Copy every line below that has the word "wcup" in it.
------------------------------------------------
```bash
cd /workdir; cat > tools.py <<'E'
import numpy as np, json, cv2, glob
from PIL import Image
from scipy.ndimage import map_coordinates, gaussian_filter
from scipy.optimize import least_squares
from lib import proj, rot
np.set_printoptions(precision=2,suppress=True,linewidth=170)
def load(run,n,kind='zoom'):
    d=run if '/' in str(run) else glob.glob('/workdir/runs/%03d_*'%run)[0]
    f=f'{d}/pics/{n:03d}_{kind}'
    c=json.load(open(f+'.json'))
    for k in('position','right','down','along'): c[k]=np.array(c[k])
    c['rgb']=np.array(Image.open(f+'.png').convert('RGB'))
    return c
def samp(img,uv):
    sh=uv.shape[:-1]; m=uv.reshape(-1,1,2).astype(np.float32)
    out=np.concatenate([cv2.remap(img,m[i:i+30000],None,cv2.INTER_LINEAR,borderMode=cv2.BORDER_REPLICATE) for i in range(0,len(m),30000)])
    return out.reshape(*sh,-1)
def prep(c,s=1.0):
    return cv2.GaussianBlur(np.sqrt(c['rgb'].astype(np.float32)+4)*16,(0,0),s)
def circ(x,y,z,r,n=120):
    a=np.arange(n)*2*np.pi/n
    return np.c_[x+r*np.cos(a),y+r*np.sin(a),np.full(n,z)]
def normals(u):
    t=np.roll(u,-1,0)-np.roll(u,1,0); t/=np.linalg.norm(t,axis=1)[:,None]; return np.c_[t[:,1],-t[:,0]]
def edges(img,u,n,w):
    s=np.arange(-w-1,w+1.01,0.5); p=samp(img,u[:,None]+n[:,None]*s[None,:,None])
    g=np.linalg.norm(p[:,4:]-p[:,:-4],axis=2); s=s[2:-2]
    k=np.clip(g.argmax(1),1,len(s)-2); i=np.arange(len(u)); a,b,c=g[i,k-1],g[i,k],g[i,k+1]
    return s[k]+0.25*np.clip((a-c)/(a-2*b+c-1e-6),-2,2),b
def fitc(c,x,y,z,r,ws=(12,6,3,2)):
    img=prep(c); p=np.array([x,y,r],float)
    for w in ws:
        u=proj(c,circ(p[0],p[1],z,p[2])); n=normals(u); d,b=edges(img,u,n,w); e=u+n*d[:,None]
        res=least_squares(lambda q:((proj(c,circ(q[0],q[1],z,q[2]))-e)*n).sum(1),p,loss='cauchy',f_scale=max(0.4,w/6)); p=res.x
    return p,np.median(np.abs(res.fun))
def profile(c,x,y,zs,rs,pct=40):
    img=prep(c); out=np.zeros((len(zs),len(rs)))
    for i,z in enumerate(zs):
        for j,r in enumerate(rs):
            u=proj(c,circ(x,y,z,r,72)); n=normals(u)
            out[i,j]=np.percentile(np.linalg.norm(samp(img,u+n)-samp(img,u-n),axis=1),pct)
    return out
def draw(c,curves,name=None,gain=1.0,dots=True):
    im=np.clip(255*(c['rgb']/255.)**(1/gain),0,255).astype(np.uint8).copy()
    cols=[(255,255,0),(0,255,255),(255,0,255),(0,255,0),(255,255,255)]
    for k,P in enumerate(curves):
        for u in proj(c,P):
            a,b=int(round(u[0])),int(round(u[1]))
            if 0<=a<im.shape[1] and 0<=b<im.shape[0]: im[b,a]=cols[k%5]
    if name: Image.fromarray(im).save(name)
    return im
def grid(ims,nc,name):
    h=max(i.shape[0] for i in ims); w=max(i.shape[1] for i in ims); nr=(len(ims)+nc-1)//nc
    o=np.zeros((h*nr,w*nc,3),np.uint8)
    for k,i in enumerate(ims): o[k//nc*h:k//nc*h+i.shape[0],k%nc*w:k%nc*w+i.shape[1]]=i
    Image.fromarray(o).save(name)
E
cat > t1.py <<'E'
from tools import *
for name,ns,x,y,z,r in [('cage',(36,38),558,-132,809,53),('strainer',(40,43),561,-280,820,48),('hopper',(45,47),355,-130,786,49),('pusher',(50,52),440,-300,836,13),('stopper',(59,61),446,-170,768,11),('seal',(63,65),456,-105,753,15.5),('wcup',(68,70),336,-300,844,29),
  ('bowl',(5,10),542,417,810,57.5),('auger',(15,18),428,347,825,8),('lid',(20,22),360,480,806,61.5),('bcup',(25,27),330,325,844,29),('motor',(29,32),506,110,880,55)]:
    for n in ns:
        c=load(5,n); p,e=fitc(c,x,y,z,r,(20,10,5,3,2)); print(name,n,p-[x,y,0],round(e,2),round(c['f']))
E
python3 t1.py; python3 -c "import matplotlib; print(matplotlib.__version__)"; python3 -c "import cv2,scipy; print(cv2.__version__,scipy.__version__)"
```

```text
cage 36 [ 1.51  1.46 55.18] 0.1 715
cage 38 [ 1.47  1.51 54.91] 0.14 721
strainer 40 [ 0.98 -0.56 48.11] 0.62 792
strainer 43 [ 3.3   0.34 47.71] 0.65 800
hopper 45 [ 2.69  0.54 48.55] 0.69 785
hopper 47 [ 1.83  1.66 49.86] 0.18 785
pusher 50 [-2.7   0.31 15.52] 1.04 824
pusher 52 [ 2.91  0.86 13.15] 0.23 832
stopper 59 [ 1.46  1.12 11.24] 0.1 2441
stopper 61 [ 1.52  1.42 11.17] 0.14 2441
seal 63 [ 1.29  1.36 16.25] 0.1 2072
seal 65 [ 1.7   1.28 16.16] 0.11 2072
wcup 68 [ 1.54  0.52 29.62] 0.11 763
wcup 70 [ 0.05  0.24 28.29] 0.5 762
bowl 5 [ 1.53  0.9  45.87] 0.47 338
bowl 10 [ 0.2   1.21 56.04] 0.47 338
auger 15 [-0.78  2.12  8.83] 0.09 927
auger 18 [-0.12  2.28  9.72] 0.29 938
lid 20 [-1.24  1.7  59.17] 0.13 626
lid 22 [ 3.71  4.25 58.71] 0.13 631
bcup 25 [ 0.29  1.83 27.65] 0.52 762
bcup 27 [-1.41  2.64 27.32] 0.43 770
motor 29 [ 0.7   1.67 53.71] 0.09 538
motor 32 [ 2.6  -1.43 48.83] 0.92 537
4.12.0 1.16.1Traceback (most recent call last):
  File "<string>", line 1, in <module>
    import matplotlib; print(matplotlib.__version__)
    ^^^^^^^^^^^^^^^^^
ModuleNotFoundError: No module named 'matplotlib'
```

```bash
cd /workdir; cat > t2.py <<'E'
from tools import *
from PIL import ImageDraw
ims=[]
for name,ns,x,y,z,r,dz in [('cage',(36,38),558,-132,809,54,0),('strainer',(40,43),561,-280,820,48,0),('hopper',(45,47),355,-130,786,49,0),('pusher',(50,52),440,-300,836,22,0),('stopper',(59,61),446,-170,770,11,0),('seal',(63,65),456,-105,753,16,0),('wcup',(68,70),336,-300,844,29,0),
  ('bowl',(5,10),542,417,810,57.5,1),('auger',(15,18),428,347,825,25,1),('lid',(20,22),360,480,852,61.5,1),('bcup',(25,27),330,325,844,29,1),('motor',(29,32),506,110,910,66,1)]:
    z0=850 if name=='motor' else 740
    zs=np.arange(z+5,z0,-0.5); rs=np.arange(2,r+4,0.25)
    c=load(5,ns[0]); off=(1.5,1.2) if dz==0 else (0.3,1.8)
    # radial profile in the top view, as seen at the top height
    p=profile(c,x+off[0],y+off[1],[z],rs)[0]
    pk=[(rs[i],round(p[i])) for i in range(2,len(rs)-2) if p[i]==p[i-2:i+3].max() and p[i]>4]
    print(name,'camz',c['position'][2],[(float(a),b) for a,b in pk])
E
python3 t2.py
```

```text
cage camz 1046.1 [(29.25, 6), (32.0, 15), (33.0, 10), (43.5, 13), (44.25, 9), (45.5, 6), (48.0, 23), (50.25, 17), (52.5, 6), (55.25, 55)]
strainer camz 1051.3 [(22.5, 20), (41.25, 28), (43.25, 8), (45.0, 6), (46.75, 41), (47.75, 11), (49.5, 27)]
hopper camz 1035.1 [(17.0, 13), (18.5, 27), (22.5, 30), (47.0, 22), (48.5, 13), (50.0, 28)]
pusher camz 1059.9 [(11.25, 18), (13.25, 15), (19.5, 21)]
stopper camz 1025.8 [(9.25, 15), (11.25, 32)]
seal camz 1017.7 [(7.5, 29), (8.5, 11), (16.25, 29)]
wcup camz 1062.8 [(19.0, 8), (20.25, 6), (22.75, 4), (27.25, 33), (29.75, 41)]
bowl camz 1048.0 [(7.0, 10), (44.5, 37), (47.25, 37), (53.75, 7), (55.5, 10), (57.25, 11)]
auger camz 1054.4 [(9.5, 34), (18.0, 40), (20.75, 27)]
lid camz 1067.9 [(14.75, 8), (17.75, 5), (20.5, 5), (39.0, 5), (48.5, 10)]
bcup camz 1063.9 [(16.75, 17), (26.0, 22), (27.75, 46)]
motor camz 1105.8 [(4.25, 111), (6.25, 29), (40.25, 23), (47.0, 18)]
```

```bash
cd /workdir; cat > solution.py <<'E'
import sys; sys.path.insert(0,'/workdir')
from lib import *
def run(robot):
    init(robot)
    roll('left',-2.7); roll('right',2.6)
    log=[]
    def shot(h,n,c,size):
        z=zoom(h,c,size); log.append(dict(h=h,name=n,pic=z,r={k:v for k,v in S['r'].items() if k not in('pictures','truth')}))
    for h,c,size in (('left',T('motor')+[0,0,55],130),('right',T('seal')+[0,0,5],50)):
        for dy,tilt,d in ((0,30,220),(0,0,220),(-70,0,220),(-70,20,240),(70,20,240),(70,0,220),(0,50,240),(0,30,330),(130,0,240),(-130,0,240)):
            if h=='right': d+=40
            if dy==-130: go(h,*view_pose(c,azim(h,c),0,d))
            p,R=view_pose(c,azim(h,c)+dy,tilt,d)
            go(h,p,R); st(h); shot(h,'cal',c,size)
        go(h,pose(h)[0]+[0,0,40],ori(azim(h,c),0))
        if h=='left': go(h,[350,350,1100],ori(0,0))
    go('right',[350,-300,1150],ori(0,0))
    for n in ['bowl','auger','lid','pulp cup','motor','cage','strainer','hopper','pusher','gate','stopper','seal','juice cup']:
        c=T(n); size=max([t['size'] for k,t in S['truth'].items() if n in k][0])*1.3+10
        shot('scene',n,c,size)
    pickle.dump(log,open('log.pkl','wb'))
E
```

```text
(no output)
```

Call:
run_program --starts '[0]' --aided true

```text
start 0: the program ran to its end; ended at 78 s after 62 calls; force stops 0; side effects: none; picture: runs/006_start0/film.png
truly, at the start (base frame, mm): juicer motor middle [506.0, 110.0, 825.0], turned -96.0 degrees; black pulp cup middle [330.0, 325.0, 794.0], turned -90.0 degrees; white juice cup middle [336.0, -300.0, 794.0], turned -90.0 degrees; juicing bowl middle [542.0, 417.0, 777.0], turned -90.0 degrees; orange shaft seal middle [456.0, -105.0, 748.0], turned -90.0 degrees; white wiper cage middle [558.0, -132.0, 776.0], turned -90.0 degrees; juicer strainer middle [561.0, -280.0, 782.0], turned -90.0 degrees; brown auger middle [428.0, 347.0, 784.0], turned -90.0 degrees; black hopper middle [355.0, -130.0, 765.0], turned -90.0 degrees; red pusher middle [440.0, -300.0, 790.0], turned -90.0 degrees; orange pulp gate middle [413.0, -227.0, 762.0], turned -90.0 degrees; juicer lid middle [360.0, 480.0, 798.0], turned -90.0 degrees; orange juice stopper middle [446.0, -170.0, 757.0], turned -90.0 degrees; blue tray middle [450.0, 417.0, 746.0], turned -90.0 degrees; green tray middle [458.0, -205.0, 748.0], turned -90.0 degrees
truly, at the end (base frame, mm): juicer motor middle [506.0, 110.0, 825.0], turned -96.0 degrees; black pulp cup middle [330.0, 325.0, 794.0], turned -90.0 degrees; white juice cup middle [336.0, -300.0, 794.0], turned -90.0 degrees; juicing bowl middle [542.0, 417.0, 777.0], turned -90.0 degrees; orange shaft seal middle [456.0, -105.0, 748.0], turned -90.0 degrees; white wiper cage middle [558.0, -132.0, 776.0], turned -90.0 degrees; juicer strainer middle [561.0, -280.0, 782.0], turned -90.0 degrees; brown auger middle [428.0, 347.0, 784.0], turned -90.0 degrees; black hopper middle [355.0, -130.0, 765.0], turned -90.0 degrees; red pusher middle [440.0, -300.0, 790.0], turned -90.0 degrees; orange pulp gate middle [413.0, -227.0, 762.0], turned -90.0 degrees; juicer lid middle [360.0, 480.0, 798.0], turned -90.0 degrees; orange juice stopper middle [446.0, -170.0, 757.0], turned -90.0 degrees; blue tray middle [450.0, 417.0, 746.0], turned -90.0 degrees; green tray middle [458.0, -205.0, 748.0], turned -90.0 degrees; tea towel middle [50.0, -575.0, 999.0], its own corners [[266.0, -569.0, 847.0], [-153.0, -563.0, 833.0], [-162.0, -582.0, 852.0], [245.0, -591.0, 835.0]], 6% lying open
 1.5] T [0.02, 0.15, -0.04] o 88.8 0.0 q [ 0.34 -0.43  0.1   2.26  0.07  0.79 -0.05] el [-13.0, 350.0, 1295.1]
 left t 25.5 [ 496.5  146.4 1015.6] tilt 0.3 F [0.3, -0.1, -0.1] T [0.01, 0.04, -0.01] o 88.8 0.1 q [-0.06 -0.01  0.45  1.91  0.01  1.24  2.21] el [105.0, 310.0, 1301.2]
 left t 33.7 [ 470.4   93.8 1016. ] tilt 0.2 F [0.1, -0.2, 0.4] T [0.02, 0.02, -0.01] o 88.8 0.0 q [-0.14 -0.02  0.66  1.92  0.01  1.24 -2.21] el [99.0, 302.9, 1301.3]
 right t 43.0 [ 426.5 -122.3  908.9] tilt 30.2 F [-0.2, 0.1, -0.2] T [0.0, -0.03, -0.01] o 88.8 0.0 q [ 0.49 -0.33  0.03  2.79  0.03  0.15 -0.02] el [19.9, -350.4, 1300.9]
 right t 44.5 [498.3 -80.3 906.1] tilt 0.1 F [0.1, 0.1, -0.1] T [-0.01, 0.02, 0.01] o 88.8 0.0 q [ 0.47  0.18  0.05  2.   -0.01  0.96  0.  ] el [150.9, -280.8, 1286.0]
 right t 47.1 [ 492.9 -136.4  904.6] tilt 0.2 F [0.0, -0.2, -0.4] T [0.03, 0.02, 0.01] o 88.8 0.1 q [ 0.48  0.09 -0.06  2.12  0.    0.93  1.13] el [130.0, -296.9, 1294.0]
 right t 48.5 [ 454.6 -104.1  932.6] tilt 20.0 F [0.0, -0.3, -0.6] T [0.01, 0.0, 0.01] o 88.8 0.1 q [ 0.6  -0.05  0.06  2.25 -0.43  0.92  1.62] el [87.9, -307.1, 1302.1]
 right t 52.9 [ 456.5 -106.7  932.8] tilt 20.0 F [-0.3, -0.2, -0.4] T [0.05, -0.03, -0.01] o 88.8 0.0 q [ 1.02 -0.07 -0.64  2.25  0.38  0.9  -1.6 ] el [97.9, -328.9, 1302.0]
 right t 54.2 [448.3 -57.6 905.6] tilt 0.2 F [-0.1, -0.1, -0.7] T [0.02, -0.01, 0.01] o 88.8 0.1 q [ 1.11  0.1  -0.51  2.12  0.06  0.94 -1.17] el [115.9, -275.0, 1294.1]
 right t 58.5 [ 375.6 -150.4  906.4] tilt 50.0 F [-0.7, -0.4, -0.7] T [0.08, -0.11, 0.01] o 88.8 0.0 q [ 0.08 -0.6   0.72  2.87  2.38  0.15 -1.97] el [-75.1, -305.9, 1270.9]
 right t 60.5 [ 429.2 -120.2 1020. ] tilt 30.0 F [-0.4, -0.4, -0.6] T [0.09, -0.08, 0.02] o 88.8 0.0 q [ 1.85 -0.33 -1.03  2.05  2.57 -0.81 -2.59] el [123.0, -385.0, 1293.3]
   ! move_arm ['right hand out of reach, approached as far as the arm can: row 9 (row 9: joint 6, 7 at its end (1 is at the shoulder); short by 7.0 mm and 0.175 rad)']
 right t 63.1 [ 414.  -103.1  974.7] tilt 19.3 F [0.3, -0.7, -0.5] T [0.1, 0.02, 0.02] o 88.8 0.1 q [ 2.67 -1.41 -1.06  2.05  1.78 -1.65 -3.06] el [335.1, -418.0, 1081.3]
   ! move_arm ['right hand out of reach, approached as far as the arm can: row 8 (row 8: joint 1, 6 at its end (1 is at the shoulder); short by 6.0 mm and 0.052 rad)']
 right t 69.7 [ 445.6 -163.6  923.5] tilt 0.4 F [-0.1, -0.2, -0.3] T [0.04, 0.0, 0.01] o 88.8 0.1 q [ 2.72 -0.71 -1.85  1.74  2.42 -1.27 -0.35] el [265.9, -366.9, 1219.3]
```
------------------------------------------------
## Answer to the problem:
for name,ns,x,y,z,r in [('cage',(36,38),558,-132,809,53),('strainer',(40,43),561,-280,820,48),('hopper',(45,47),355,-130,786,49),('pusher',(50,52),440,-300,836,13),('stopper',(59,61),446,-170,768,11),('seal',(63,65),456,-105,753,15.5),('wcup',(68,70),336,-300,844,29),
wcup 68 [ 1.54  0.52 29.62] 0.11 763
wcup 70 [ 0.05  0.24 28.29] 0.5 762
for name,ns,x,y,z,r,dz in [('cage',(36,38),558,-132,809,54,0),('strainer',(40,43),561,-280,820,48,0),('hopper',(45,47),355,-130,786,49,0),('pusher',(50,52),440,-300,836,22,0),('stopper',(59,61),446,-170,770,11,0),('seal',(63,65),456,-105,753,16,0),('wcup',(68,70),336,-300,844,29,0),
wcup camz 1062.8 [(19.0, 8), (20.25, 6), (22.75, 4), (27.25, 33), (29.75, 41)]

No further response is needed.